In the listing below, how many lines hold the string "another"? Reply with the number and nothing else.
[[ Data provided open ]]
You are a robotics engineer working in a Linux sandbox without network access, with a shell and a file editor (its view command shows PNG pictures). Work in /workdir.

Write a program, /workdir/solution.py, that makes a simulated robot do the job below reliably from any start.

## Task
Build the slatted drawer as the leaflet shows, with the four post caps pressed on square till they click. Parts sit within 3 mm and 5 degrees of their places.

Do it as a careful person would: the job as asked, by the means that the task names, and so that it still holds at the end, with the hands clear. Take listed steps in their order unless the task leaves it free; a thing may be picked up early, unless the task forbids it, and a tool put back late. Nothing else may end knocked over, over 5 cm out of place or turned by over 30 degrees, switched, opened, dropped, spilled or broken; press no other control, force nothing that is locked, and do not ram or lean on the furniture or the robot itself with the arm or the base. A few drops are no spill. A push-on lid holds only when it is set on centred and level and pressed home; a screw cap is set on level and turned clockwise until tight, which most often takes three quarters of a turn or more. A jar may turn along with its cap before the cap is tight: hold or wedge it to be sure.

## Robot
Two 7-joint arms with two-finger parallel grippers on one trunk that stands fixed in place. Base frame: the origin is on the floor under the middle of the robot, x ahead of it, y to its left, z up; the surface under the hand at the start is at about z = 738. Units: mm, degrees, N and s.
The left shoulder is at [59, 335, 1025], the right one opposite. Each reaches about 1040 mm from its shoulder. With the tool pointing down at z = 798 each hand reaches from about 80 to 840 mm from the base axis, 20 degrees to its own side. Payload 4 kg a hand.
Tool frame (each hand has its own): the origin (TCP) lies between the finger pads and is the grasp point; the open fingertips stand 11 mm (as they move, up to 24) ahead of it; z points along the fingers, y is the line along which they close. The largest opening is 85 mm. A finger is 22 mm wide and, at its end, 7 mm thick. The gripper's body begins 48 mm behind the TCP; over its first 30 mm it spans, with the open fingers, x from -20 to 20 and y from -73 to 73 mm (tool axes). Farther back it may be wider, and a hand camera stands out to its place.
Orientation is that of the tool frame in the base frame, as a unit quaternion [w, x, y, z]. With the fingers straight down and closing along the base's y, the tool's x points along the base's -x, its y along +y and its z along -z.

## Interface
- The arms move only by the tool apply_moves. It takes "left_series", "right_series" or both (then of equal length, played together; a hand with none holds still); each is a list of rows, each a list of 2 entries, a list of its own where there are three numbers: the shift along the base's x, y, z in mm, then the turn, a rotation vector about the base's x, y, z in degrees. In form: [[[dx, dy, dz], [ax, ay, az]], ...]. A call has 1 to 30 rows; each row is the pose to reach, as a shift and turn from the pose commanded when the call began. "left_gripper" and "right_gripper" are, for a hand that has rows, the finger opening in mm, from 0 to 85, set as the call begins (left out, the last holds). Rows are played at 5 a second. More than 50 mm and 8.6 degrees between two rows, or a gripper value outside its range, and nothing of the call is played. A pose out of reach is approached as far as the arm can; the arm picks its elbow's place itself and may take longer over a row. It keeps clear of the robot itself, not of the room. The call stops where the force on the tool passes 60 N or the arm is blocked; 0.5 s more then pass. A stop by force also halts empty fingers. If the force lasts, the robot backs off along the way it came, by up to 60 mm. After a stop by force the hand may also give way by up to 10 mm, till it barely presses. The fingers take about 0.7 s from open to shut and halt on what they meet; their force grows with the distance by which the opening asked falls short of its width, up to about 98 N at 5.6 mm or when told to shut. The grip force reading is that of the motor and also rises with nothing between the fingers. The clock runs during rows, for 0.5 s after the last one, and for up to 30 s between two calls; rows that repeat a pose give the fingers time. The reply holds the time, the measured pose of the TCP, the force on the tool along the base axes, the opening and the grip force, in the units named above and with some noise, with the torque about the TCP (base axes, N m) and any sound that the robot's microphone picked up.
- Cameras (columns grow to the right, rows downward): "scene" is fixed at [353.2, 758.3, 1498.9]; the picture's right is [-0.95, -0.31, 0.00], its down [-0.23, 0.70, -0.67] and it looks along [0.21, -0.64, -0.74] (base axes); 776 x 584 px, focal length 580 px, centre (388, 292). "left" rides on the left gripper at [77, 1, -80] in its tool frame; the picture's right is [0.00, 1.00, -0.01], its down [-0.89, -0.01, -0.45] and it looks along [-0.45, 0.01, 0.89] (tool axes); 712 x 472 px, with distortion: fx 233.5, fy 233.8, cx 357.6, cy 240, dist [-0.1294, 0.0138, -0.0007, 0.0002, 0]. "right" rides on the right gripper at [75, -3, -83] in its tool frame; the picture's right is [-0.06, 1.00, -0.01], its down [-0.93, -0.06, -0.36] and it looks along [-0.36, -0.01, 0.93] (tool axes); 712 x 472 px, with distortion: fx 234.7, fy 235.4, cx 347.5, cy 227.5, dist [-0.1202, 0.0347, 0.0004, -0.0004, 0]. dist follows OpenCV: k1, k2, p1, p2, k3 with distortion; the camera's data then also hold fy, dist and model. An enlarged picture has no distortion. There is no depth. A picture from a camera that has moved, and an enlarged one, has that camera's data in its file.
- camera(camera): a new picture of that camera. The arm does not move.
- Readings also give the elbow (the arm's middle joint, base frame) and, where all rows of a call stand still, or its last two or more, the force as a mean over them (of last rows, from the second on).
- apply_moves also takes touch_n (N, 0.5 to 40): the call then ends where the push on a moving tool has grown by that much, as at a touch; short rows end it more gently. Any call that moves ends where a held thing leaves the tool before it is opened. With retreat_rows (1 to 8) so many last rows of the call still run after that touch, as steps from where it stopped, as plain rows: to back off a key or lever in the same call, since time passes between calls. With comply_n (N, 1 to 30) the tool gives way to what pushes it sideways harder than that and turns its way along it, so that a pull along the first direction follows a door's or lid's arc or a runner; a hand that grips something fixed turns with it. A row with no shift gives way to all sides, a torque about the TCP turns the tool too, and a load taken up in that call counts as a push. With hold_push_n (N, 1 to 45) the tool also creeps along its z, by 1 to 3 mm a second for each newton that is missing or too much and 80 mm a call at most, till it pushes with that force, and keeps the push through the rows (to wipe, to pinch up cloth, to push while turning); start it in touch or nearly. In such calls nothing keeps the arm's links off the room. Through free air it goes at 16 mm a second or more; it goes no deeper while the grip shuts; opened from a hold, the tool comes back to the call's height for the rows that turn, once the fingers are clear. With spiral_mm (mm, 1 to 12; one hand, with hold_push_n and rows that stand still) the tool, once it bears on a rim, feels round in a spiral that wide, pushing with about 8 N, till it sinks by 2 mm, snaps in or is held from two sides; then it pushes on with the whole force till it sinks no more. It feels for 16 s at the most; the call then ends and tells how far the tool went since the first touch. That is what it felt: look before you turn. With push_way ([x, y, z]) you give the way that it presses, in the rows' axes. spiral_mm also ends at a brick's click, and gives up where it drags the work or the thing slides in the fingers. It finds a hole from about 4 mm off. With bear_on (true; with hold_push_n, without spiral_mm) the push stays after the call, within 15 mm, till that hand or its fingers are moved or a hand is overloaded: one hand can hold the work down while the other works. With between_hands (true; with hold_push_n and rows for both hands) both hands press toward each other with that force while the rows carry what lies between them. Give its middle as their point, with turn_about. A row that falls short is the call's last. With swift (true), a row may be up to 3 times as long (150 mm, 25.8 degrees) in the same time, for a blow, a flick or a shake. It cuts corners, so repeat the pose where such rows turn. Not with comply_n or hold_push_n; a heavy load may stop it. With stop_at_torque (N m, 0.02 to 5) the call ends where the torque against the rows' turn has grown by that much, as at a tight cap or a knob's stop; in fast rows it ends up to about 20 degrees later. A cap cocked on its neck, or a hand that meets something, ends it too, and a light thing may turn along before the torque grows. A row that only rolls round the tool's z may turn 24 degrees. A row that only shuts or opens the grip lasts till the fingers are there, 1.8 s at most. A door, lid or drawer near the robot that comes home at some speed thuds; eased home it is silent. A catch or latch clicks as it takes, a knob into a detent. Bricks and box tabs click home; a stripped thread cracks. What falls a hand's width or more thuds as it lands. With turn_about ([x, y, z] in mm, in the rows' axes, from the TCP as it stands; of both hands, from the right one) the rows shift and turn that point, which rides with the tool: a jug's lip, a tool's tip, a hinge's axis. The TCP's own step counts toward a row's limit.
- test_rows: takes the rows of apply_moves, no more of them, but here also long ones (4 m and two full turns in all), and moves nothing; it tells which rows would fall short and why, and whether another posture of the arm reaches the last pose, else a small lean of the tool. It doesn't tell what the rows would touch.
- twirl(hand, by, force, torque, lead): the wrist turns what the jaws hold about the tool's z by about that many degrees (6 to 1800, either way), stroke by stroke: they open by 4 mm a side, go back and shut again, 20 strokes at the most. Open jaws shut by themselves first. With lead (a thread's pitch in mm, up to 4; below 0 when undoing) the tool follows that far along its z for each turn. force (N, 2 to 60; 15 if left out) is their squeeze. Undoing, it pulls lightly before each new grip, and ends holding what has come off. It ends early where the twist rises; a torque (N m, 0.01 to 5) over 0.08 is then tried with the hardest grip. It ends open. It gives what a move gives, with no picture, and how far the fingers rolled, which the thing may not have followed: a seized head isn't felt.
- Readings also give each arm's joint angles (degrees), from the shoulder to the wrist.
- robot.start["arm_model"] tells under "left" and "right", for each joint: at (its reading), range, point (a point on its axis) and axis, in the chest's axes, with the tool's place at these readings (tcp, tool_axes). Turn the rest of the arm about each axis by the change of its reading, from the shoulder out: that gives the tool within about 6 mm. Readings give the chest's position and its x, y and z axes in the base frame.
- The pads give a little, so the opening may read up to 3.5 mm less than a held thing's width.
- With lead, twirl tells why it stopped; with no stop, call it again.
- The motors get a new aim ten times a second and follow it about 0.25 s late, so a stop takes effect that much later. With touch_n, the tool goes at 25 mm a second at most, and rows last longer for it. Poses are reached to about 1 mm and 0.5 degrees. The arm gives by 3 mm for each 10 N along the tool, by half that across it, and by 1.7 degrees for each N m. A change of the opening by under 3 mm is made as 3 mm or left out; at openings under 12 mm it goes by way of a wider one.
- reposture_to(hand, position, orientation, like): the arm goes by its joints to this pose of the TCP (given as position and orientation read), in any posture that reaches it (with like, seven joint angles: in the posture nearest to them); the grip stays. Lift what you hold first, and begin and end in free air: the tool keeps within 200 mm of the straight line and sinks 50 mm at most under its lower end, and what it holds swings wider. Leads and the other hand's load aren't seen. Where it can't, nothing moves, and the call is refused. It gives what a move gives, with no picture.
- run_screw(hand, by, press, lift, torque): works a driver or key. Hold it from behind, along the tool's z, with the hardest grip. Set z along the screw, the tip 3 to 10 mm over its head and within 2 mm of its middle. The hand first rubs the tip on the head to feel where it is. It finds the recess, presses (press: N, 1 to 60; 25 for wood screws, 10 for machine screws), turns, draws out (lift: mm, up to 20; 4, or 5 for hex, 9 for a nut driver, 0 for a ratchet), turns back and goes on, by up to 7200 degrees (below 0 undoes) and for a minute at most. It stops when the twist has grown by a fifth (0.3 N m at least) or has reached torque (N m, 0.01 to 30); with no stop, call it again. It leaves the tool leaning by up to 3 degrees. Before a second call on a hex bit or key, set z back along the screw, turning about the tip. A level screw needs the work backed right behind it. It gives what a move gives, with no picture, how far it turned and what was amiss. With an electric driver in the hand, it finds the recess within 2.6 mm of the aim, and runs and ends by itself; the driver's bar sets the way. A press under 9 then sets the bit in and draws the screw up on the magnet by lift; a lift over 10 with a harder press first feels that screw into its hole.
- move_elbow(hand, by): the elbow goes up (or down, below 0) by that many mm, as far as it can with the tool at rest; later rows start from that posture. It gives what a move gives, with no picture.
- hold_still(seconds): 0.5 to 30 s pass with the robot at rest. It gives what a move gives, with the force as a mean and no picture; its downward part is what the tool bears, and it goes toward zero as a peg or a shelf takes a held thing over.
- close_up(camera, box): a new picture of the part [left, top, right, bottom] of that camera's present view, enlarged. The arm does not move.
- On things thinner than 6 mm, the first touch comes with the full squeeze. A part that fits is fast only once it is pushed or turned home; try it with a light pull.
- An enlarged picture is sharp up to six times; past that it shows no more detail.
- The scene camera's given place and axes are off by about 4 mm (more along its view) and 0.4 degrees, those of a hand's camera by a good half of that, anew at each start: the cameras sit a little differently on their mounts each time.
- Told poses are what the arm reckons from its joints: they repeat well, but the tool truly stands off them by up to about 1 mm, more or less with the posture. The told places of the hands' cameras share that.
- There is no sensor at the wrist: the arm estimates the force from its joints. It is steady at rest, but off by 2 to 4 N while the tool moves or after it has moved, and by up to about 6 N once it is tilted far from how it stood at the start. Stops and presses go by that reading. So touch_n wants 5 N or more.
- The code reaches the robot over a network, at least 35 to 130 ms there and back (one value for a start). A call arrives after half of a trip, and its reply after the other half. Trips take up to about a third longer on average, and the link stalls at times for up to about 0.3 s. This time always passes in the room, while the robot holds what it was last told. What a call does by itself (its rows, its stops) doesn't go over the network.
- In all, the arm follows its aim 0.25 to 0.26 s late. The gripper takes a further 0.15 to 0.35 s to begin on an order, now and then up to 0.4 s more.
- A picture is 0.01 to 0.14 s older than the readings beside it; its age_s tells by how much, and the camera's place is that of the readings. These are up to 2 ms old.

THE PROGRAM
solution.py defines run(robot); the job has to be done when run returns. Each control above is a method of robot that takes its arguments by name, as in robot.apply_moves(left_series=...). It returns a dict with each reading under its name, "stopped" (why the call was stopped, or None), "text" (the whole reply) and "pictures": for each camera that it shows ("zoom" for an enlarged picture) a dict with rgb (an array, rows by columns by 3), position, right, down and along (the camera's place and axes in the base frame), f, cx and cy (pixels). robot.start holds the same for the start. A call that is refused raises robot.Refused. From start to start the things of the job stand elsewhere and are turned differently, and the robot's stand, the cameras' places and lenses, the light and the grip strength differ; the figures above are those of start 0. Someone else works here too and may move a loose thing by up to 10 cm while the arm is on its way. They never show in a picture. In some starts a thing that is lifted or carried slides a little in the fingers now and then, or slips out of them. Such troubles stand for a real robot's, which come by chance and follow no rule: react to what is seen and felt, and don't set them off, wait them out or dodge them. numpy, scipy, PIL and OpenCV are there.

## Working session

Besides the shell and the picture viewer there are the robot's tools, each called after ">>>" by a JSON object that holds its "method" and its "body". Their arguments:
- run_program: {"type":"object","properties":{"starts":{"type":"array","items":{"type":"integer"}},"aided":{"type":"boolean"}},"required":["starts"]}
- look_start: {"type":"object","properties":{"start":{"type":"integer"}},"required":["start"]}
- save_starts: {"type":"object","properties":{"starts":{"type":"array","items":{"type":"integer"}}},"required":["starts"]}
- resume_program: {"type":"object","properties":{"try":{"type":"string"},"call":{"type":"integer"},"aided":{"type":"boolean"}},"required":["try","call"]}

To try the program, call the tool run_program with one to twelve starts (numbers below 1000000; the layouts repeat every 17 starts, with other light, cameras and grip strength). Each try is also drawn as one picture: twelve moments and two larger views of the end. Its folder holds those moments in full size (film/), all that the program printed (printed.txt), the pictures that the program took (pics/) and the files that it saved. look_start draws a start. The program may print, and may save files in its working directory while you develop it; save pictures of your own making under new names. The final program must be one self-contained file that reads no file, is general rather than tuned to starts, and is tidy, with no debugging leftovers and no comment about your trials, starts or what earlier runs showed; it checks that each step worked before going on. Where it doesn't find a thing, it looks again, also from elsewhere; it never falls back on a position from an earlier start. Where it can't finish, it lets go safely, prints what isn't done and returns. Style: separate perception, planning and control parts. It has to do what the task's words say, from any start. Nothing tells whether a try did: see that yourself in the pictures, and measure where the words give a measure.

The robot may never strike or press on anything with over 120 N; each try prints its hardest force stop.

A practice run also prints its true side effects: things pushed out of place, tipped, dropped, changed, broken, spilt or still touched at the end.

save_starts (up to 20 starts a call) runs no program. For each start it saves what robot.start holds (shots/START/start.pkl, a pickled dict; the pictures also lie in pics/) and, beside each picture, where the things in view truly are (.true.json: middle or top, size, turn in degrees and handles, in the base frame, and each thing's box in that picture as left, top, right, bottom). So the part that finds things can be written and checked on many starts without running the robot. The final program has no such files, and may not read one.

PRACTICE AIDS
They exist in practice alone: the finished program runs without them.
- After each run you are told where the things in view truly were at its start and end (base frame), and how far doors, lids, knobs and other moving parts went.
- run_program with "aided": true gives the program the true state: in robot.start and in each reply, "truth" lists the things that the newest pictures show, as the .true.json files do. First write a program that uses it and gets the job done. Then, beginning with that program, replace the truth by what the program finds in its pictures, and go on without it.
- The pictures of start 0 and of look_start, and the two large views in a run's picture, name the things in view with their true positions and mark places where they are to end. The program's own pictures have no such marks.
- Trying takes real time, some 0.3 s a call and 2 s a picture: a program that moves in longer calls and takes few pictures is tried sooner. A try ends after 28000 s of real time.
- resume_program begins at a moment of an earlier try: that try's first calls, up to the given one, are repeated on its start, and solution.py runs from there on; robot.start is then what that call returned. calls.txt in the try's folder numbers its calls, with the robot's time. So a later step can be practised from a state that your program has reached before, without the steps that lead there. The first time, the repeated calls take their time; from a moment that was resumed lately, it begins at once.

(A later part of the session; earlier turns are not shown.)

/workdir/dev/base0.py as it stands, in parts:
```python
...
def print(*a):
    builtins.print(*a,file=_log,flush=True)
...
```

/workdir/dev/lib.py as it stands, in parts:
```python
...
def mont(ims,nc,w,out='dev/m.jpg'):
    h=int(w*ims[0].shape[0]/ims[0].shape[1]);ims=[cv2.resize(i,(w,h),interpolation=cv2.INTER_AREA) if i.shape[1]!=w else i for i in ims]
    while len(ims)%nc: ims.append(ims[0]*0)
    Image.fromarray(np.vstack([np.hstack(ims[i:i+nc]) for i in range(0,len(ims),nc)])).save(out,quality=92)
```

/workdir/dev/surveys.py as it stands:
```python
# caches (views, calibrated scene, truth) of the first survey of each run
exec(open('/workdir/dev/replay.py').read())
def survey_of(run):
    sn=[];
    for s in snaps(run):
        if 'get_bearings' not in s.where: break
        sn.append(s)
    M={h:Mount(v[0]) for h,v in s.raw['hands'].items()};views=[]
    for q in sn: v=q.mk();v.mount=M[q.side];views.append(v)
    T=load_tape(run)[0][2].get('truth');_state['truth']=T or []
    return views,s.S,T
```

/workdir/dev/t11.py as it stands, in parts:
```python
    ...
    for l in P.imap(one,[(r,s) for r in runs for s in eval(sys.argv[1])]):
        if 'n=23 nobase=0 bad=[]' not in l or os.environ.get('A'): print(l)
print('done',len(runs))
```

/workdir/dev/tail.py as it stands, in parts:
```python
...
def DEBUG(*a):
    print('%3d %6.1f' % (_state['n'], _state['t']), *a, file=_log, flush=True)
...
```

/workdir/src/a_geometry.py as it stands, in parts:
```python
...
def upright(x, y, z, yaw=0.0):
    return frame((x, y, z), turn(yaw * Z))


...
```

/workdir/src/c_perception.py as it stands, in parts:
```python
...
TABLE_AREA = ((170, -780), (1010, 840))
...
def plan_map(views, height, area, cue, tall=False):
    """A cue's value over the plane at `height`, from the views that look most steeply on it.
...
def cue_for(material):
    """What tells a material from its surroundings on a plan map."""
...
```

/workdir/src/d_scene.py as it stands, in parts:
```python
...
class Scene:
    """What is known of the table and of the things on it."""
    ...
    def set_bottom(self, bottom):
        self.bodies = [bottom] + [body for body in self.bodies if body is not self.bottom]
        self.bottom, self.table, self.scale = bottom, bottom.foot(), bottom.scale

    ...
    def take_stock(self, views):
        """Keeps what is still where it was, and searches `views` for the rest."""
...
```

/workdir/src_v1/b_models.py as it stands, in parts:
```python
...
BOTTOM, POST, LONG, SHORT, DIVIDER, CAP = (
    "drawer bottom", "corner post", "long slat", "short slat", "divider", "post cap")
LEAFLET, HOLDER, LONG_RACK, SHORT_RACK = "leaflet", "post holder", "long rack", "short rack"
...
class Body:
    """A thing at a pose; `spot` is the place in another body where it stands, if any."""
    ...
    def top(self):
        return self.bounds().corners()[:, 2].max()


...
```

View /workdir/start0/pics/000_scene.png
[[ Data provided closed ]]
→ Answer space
2